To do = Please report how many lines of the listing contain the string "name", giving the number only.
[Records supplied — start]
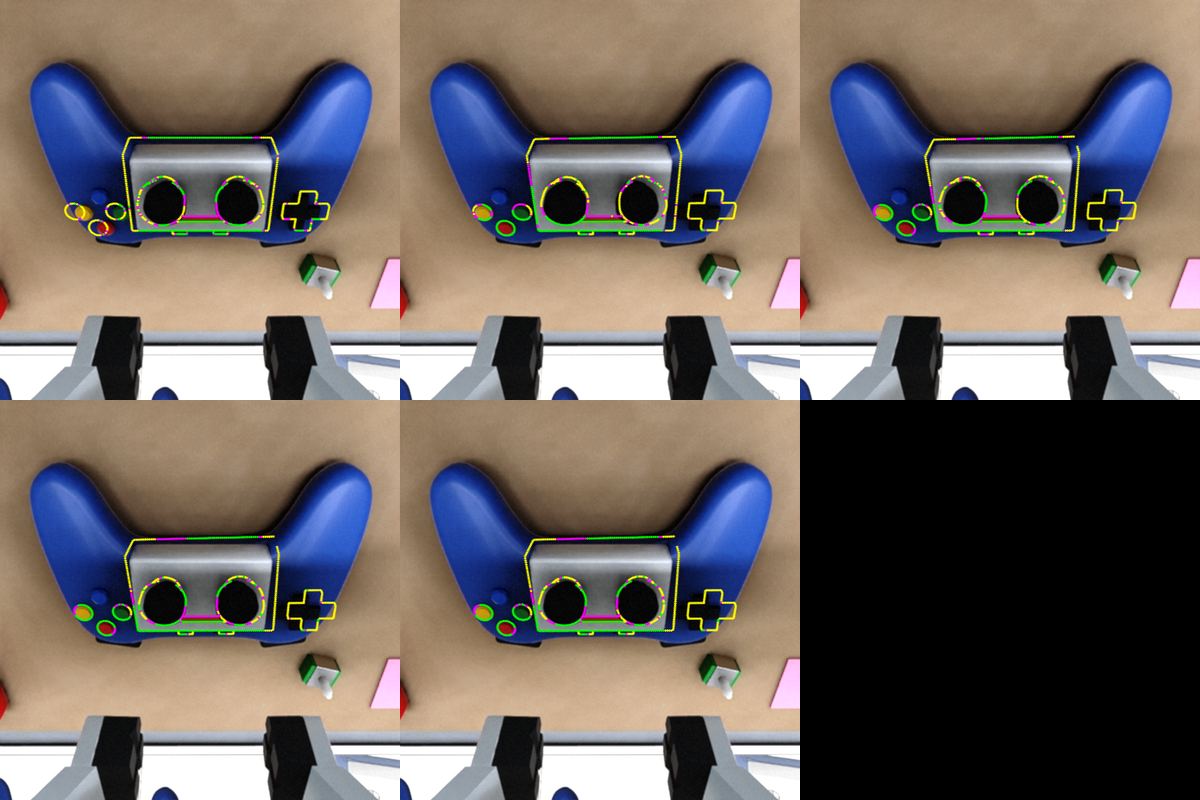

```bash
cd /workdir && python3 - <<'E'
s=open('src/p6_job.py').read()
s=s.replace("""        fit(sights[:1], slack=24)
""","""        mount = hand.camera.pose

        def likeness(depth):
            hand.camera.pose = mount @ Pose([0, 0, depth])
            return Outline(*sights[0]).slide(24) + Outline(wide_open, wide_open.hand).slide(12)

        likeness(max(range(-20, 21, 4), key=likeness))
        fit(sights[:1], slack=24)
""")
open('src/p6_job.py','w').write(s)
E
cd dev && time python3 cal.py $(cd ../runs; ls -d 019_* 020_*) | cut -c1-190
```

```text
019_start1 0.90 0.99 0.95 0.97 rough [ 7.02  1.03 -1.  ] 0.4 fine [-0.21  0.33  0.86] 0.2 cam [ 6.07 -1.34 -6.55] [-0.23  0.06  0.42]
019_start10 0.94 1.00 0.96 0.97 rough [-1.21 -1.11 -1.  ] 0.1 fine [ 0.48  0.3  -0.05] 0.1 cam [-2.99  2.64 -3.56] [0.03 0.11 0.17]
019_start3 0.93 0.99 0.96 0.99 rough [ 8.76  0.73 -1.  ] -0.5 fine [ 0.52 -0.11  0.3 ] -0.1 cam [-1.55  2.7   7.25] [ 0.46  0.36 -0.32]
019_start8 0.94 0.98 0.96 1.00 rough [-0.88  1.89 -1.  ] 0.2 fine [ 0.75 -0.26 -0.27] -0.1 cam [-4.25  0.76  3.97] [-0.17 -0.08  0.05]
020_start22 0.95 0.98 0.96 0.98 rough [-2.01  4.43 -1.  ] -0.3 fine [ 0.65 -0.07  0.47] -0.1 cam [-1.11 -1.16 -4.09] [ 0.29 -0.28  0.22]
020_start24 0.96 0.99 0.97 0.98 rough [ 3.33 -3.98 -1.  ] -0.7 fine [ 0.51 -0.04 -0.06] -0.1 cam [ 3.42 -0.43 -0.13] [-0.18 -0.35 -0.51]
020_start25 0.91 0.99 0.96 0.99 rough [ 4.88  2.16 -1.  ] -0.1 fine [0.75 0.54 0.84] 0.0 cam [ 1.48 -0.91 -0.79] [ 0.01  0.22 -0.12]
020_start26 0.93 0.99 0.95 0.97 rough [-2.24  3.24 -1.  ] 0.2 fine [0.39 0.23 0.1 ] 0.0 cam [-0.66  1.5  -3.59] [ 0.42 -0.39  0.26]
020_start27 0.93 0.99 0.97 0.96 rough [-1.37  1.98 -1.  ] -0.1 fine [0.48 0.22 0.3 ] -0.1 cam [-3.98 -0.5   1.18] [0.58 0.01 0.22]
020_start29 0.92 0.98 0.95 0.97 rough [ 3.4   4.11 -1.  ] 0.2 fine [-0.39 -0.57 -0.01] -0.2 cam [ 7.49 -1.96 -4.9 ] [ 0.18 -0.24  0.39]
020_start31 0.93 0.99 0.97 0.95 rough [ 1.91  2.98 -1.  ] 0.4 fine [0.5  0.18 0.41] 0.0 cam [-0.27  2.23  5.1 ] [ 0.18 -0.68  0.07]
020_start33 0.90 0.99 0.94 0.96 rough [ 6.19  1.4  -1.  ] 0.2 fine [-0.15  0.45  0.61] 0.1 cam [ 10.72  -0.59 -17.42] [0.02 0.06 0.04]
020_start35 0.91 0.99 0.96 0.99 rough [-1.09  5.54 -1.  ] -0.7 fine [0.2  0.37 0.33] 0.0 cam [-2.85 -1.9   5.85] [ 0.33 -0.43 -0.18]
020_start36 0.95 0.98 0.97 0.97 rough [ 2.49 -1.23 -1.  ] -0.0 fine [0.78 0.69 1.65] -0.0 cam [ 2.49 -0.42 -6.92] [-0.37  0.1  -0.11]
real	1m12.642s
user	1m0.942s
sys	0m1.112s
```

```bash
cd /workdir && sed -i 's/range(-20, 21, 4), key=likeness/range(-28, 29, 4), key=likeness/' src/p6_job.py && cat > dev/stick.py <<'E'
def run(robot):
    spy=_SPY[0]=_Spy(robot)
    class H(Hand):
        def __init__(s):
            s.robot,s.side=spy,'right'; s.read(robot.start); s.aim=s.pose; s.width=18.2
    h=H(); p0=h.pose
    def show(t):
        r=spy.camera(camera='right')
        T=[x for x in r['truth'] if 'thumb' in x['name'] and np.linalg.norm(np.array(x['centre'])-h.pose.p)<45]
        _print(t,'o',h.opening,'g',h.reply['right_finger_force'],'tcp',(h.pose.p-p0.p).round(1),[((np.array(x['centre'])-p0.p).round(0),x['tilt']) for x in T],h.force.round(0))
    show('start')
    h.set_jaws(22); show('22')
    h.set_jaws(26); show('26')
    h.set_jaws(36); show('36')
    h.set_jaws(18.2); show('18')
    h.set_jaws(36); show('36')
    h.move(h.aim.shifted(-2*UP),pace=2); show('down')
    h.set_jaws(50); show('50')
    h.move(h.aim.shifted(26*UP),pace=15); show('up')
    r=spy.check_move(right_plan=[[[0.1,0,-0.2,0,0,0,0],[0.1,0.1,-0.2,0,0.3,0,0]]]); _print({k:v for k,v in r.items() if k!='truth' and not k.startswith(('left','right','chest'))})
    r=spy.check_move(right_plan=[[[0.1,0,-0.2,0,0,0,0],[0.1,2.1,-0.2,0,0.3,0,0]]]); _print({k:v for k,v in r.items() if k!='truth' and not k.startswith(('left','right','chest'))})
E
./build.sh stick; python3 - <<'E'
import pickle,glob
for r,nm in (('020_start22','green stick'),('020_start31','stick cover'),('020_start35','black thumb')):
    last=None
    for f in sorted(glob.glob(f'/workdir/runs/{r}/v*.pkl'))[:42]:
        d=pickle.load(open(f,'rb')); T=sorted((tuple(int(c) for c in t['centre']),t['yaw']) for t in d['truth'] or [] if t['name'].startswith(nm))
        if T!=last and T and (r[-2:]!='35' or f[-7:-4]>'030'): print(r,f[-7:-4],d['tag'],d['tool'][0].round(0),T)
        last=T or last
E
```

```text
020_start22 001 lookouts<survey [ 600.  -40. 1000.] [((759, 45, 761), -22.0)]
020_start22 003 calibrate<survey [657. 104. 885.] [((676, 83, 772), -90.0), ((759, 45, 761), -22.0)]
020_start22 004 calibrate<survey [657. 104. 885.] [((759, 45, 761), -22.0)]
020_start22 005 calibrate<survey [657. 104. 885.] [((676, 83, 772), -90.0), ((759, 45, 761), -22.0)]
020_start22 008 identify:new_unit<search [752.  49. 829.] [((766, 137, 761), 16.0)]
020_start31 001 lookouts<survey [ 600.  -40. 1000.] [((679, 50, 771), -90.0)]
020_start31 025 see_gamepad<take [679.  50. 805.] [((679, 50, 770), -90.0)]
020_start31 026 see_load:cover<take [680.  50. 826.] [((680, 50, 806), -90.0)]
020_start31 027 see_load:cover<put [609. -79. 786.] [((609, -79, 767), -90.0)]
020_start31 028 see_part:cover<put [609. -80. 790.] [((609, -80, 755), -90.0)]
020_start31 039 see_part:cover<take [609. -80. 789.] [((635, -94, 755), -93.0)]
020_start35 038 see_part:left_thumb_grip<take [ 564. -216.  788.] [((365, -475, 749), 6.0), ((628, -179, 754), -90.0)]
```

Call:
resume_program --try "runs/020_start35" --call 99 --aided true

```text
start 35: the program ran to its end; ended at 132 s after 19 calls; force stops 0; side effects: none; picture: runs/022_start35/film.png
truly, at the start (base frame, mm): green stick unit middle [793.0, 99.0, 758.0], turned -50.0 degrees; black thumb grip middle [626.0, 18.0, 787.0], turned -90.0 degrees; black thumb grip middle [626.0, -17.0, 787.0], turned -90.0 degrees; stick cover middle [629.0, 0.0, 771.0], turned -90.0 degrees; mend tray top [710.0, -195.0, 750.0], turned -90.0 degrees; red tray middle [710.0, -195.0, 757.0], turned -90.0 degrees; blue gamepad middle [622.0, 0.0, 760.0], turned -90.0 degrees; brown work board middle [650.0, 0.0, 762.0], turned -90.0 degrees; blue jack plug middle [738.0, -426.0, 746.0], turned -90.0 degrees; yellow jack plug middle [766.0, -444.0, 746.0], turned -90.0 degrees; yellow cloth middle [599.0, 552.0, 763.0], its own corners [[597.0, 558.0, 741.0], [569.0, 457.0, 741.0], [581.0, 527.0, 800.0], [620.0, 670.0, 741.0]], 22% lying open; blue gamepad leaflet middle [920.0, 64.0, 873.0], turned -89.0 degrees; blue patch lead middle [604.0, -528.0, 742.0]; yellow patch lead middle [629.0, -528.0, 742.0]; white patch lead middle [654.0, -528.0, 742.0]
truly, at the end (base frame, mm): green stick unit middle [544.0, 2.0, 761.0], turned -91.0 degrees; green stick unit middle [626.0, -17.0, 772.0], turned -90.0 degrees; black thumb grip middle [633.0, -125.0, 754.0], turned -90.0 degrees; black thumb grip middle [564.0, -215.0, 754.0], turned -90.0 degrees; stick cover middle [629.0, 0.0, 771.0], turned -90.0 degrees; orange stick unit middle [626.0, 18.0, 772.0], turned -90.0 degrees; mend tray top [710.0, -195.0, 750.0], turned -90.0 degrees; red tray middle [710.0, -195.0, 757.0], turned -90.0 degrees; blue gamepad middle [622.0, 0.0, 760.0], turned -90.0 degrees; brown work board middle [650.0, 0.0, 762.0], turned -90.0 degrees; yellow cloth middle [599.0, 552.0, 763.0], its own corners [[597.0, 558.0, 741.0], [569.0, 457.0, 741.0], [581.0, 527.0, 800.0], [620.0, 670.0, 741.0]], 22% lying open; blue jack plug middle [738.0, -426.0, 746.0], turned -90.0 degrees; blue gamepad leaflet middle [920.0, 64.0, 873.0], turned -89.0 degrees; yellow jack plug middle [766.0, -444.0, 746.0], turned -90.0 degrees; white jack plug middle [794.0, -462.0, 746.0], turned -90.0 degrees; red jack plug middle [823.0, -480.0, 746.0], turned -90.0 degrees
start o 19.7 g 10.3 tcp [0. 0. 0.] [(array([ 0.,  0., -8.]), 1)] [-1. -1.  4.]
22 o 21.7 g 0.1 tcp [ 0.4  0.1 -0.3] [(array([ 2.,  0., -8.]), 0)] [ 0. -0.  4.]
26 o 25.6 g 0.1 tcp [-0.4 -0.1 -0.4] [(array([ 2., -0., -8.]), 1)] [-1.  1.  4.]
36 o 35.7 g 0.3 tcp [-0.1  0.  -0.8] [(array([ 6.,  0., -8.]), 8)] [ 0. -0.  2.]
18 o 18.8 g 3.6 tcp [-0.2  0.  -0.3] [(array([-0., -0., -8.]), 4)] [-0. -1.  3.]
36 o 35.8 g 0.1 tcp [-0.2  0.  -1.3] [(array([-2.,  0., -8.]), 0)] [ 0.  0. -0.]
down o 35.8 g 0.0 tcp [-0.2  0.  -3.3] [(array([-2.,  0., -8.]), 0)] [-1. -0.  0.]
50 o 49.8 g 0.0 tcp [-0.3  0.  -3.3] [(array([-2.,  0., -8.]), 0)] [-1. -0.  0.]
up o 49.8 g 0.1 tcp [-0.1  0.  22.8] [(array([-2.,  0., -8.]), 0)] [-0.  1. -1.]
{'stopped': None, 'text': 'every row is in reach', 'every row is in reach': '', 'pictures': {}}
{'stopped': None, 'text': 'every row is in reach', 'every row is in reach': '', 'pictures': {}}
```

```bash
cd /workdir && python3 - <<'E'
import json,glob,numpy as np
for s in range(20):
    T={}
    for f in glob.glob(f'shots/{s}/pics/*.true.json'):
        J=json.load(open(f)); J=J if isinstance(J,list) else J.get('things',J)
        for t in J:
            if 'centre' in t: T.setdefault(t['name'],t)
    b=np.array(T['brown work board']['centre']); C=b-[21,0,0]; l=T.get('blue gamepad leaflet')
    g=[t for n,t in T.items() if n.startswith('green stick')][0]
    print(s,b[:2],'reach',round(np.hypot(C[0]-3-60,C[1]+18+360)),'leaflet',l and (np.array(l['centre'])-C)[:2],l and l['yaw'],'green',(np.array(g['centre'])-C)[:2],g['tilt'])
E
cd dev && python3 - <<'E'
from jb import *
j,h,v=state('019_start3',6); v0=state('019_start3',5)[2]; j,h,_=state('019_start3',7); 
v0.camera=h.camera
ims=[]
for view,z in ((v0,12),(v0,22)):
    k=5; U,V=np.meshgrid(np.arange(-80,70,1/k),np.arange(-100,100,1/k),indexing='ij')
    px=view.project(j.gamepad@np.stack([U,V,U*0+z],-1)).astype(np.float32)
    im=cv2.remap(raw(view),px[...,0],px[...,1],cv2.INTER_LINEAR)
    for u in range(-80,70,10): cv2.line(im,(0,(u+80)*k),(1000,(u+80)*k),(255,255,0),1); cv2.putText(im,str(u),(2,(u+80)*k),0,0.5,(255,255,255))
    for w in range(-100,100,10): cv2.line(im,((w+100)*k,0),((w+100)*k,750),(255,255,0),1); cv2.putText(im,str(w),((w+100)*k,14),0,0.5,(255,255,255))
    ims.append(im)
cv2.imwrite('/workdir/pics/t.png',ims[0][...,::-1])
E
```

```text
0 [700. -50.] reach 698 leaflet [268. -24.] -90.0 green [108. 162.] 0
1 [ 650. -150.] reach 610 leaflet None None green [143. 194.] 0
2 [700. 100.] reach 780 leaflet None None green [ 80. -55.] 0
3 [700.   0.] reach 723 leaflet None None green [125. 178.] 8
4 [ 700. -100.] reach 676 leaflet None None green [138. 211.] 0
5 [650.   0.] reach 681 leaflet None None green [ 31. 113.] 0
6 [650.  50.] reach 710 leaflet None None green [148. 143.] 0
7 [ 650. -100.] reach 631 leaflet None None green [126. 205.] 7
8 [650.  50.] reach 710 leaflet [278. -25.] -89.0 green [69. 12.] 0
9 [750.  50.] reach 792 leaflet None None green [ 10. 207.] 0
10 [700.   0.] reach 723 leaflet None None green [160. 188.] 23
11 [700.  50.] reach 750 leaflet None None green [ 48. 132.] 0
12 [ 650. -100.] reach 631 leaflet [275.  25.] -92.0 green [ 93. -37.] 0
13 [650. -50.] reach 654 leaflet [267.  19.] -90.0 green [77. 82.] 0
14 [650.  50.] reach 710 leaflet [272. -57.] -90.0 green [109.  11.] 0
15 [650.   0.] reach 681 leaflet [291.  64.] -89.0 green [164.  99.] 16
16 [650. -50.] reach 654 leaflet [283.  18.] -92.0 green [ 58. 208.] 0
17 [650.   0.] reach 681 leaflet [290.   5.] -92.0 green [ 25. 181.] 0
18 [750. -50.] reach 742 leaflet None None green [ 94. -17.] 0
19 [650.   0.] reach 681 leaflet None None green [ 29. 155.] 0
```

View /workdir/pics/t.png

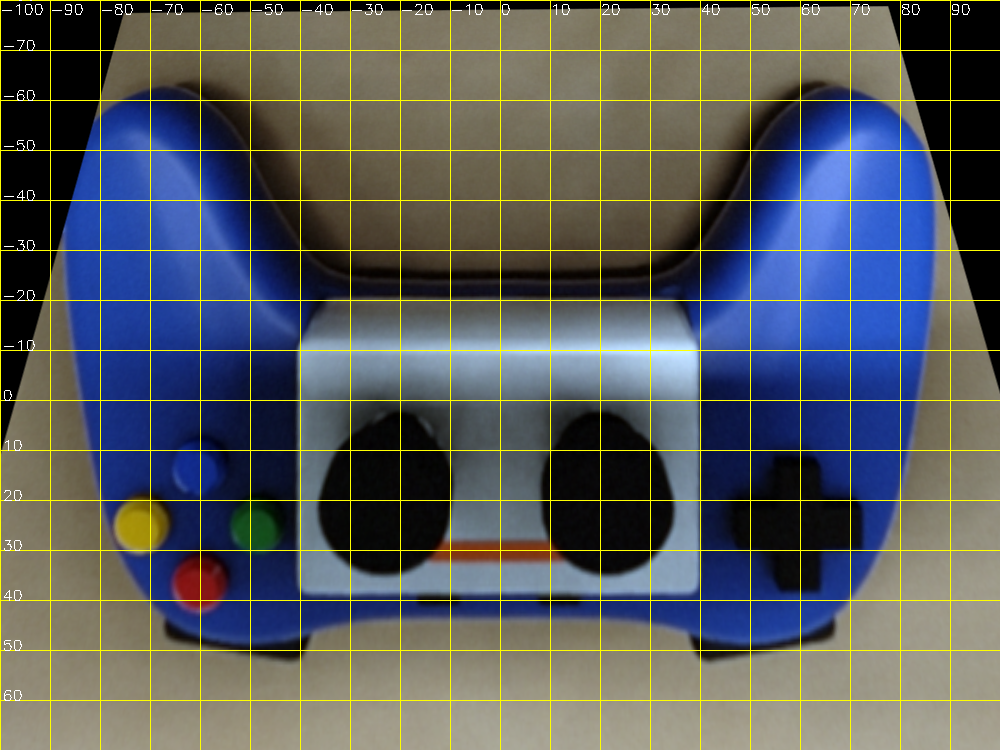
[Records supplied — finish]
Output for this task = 3